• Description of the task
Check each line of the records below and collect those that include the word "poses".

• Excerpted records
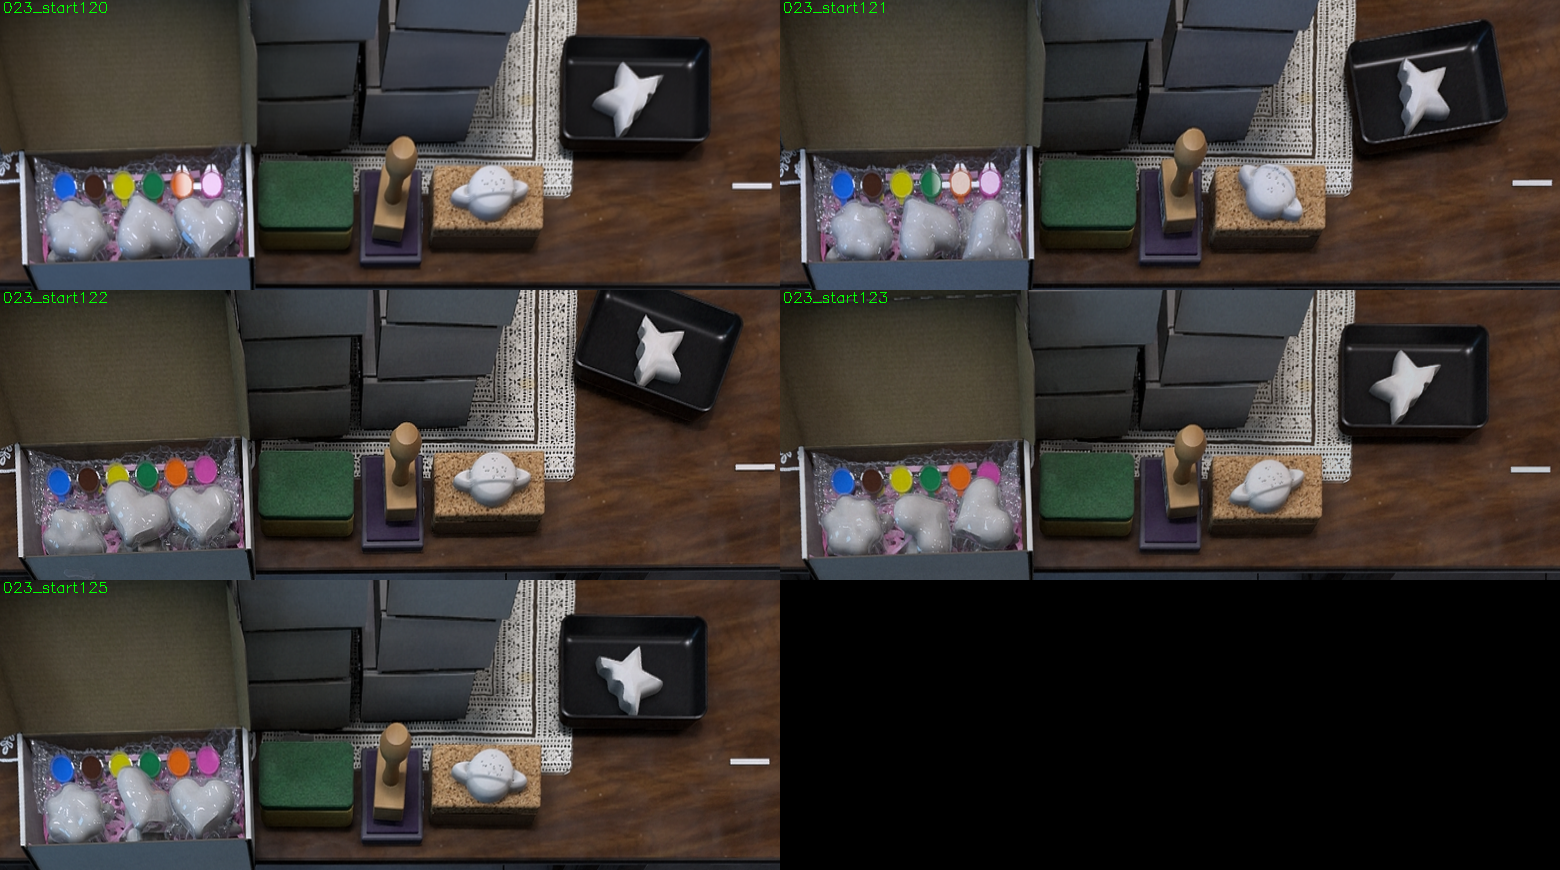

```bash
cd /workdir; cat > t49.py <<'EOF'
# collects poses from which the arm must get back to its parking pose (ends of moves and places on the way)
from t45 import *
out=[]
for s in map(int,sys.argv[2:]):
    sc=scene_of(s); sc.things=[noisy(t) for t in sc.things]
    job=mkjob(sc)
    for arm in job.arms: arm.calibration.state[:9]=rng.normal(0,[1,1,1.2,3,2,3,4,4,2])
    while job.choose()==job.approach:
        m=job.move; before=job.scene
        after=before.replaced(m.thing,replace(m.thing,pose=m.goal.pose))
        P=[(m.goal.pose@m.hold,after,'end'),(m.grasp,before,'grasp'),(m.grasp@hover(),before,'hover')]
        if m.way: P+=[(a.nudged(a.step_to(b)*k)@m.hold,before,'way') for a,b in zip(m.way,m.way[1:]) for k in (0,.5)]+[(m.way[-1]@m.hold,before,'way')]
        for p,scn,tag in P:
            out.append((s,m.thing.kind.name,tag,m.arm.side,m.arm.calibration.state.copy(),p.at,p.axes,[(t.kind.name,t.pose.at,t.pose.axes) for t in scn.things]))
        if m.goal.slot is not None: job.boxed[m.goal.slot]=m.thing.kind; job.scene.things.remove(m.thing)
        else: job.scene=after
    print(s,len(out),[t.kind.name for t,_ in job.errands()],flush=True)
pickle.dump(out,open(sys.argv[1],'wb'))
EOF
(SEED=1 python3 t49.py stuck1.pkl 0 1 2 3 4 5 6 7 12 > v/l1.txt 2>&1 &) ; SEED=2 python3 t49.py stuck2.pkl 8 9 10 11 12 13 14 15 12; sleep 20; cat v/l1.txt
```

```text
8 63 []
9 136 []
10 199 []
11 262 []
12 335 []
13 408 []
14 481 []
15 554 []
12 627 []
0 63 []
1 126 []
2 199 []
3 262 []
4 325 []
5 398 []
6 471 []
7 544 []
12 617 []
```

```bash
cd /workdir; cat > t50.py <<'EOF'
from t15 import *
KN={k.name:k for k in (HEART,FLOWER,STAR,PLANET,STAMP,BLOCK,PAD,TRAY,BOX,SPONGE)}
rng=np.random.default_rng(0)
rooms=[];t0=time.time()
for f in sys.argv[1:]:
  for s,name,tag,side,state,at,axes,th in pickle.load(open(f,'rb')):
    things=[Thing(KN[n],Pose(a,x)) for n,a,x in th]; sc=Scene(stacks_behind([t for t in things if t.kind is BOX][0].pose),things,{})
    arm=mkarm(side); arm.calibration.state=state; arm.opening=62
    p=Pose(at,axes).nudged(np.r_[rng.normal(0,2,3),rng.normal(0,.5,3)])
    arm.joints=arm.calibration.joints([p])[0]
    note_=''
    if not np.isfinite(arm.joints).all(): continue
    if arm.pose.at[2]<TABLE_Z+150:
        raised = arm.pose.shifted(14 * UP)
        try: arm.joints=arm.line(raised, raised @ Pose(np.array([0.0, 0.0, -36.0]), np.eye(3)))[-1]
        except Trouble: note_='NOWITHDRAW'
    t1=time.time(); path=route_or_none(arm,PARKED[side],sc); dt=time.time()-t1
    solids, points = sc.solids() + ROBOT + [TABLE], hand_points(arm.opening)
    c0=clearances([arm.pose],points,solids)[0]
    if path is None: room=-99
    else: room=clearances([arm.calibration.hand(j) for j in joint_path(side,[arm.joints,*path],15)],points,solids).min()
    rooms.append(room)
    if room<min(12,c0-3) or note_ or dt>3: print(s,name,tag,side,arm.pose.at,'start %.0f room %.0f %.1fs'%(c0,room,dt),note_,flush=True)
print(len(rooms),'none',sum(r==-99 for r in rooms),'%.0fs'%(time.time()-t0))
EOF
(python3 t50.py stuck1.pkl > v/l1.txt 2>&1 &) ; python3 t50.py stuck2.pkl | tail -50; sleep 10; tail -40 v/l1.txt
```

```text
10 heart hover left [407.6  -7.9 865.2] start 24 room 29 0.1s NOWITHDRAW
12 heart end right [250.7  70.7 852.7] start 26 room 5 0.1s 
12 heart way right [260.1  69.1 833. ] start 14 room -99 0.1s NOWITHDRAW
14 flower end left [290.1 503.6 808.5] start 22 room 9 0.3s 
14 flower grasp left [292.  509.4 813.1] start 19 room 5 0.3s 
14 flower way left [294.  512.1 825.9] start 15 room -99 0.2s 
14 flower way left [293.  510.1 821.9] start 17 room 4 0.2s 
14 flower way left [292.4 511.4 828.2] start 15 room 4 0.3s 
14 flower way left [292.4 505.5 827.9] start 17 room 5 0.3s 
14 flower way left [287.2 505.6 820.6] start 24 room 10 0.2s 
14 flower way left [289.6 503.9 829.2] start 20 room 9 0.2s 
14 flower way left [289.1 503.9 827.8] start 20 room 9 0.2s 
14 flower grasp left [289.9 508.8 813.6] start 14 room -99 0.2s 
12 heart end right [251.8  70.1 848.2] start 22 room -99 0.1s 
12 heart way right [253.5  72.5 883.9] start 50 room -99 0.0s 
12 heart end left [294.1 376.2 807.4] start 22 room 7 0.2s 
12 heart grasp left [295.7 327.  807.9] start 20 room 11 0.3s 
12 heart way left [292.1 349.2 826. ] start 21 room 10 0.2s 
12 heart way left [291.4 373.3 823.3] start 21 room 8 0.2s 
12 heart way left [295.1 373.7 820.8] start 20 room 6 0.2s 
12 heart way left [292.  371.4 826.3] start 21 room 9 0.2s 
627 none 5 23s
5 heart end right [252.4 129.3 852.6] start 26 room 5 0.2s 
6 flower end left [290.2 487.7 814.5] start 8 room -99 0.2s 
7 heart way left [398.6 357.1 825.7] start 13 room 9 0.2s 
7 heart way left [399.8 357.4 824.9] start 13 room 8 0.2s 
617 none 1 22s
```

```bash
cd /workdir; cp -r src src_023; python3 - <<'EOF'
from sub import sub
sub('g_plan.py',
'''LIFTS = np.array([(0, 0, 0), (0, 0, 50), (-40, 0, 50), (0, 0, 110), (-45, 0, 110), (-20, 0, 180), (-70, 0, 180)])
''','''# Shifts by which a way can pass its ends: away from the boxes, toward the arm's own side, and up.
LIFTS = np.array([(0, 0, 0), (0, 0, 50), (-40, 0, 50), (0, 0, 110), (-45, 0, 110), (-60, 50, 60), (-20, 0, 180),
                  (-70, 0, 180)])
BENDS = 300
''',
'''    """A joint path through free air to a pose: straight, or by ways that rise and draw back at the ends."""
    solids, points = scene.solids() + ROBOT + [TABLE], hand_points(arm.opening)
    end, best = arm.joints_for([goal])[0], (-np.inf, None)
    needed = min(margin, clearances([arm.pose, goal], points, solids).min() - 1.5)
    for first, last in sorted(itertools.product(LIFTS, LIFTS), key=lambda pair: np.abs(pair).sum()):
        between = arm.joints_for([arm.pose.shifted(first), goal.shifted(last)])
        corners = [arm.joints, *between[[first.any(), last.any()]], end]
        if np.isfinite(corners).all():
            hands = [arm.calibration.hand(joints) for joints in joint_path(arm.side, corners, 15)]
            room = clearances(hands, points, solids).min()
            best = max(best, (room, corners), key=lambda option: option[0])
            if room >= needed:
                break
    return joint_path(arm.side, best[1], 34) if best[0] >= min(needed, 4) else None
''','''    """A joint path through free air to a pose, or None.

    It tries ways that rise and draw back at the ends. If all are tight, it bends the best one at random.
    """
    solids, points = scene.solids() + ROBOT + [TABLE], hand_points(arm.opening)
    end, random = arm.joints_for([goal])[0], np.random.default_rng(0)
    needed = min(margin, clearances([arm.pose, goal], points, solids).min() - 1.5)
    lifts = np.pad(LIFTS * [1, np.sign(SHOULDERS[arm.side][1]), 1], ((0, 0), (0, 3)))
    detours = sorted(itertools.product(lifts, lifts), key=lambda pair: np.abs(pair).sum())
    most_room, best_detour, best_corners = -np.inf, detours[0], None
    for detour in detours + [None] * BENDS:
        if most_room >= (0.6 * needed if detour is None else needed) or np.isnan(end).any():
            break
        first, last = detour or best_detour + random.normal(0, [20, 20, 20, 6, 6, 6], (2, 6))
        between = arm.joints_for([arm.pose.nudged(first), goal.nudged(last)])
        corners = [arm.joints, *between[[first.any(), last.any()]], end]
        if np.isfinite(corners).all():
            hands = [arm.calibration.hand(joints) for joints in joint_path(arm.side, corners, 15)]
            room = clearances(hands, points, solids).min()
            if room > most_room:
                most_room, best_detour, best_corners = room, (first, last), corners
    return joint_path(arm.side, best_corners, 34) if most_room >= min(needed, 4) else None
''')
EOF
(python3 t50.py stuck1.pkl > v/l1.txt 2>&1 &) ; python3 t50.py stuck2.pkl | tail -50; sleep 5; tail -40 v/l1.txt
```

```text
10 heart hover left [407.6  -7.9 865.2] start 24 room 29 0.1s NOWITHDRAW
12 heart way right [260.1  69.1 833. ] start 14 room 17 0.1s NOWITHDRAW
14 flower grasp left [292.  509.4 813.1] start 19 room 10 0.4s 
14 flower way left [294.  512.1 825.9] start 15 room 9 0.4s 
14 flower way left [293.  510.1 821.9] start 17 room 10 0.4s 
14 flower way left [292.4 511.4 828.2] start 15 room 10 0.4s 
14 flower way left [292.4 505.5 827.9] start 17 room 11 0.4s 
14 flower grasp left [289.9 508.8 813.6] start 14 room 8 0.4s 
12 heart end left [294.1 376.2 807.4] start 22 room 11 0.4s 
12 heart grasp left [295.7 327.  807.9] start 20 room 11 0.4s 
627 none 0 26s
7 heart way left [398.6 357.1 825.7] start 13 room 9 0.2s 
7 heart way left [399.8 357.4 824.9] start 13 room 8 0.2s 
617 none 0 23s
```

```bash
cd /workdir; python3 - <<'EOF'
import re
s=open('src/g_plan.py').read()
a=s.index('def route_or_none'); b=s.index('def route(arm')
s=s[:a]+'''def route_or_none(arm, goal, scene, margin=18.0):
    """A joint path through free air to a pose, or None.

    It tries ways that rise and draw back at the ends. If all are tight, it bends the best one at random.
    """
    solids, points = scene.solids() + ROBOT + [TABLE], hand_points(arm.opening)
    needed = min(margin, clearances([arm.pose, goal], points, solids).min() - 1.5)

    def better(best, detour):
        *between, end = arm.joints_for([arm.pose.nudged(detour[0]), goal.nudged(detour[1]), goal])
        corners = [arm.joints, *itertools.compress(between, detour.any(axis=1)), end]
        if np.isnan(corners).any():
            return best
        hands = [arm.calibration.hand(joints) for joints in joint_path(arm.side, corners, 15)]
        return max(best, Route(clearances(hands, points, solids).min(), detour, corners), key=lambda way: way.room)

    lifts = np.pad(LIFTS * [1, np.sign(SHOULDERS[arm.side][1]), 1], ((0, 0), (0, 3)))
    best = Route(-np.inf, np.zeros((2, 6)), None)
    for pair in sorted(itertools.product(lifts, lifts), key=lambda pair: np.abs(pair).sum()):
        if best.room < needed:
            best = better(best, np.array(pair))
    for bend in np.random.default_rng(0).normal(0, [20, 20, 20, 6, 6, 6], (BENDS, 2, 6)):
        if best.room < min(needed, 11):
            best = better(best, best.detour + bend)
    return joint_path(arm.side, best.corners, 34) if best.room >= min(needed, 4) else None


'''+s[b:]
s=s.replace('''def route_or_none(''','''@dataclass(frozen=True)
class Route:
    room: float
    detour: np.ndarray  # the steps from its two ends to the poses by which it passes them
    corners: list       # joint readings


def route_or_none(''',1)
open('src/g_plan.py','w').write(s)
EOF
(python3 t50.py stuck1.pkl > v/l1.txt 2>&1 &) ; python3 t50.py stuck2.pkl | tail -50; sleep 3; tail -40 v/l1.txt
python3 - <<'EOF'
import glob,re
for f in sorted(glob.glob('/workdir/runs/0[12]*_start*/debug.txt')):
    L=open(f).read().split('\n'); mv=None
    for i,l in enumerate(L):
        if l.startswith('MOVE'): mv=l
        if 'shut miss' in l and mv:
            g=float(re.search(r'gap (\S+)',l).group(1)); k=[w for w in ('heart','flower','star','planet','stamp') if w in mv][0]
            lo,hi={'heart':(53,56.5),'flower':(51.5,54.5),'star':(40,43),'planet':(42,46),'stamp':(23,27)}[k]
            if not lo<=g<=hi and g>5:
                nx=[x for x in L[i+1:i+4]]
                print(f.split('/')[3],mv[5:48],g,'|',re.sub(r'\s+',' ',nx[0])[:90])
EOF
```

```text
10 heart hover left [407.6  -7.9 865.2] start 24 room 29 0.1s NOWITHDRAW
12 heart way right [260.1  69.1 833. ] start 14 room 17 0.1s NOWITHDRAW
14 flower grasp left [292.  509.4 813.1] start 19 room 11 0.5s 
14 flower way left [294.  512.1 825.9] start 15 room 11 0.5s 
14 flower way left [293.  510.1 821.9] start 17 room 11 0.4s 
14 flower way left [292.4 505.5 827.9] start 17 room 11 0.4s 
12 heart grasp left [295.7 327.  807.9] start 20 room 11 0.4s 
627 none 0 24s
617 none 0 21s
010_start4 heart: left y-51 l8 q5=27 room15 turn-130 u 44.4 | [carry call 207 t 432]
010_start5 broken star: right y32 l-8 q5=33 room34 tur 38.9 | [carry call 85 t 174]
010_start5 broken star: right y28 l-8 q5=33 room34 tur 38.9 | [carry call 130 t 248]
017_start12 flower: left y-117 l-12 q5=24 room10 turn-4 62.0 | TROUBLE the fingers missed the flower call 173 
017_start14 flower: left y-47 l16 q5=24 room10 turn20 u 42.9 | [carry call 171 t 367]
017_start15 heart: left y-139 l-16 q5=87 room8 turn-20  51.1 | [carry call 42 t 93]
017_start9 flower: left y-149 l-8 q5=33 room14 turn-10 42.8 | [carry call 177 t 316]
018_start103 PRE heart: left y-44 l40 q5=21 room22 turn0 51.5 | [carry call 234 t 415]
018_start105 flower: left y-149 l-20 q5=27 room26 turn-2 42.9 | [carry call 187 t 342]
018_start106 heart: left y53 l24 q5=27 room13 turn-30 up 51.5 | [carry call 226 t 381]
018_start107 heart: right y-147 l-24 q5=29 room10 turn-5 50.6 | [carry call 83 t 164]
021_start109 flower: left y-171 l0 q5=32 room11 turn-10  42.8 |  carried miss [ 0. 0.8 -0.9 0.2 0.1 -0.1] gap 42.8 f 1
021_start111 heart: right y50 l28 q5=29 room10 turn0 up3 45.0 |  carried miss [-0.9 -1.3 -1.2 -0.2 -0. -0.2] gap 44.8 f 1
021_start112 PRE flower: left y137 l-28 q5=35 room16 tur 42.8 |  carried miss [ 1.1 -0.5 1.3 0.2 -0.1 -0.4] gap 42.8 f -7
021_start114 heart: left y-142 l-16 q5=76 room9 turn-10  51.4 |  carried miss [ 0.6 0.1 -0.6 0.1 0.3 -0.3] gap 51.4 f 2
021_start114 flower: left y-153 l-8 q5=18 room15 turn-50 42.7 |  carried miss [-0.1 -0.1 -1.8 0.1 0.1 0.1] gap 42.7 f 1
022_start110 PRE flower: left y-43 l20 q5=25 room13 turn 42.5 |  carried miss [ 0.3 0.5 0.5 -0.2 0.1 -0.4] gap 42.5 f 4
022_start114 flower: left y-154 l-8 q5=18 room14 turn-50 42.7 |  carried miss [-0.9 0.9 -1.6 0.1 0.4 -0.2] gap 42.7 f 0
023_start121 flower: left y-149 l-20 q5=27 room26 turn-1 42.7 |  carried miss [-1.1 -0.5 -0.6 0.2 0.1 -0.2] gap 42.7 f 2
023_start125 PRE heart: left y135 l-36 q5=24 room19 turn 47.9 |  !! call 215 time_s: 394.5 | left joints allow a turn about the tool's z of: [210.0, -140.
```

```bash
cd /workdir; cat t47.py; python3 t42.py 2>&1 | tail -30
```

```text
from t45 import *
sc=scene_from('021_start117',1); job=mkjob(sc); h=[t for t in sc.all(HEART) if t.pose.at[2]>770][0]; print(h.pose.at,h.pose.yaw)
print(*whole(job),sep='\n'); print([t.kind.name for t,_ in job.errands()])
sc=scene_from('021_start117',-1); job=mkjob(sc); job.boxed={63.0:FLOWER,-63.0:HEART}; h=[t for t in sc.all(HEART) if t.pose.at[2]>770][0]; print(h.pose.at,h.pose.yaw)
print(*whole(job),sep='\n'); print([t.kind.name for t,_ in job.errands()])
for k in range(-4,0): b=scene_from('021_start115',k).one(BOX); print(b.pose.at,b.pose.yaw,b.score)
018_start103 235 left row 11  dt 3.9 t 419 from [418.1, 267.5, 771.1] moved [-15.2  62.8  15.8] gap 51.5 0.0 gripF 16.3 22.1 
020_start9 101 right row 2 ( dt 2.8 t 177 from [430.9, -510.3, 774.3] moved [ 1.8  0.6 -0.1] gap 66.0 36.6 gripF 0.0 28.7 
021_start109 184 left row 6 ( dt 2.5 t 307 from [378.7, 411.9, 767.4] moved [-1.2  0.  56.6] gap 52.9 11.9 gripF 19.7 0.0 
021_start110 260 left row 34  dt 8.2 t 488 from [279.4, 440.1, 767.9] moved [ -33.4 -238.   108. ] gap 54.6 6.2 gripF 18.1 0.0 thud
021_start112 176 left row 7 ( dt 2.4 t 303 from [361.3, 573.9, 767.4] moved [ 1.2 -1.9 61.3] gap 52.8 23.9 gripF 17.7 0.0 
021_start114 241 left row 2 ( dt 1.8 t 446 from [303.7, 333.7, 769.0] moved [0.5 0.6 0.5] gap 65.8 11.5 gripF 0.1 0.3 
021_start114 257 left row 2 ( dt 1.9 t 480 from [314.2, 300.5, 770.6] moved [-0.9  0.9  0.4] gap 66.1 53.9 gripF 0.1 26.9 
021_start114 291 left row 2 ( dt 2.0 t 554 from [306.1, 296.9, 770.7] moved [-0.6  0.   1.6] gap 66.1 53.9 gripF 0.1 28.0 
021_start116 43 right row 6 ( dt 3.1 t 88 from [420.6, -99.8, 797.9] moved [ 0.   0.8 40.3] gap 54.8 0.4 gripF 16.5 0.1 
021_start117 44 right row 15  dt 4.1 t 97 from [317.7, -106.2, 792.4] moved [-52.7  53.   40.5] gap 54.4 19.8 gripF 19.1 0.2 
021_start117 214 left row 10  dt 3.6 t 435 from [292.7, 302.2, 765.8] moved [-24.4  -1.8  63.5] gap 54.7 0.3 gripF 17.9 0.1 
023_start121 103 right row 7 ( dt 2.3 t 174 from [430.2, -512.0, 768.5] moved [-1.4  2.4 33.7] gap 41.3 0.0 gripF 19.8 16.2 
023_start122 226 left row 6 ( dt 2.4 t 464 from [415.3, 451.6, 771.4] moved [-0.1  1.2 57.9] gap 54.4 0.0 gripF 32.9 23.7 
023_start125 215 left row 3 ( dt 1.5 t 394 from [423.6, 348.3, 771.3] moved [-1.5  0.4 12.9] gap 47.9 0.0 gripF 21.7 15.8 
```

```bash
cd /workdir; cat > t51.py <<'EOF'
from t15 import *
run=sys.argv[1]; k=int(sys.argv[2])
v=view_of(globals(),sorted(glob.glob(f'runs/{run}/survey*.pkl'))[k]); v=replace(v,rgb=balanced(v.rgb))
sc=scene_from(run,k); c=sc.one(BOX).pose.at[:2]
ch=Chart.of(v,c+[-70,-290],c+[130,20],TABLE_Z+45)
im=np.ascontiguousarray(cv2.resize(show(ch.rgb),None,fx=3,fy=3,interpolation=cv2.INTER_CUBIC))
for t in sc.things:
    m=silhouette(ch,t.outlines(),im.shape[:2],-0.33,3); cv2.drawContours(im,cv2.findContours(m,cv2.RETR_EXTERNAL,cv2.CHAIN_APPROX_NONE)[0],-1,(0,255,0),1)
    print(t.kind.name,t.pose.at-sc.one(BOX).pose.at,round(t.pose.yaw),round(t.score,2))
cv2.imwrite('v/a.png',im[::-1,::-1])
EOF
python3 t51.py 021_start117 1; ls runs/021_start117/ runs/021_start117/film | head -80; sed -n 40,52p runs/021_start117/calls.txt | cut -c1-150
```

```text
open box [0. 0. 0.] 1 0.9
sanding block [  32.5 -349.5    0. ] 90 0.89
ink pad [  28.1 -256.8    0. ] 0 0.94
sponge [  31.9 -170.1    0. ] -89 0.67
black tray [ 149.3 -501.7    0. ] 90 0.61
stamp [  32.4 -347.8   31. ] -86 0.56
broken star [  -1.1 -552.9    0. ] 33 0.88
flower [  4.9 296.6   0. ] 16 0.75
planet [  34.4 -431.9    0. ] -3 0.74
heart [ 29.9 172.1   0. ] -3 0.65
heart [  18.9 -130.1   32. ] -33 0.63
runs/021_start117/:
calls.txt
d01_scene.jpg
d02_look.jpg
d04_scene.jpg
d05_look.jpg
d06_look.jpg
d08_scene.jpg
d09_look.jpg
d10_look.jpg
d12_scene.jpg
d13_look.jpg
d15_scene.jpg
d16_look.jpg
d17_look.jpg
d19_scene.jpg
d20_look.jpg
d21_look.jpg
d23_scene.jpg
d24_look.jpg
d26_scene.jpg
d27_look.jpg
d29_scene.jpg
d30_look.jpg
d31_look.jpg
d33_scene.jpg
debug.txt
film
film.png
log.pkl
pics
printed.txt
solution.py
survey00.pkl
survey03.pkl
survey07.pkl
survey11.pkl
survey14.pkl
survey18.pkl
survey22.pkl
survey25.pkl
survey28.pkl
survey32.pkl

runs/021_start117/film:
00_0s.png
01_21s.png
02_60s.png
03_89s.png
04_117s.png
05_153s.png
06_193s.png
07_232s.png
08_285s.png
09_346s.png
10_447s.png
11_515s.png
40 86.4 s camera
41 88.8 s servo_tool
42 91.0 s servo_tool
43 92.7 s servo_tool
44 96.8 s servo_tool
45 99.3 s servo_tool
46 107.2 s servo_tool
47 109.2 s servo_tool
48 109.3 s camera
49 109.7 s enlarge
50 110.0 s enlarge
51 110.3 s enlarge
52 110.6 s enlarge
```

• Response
# collects poses from which the arm must get back to its parking pose (ends of moves and places on the way)
    detour: np.ndarray  # the steps from its two ends to the poses by which it passes them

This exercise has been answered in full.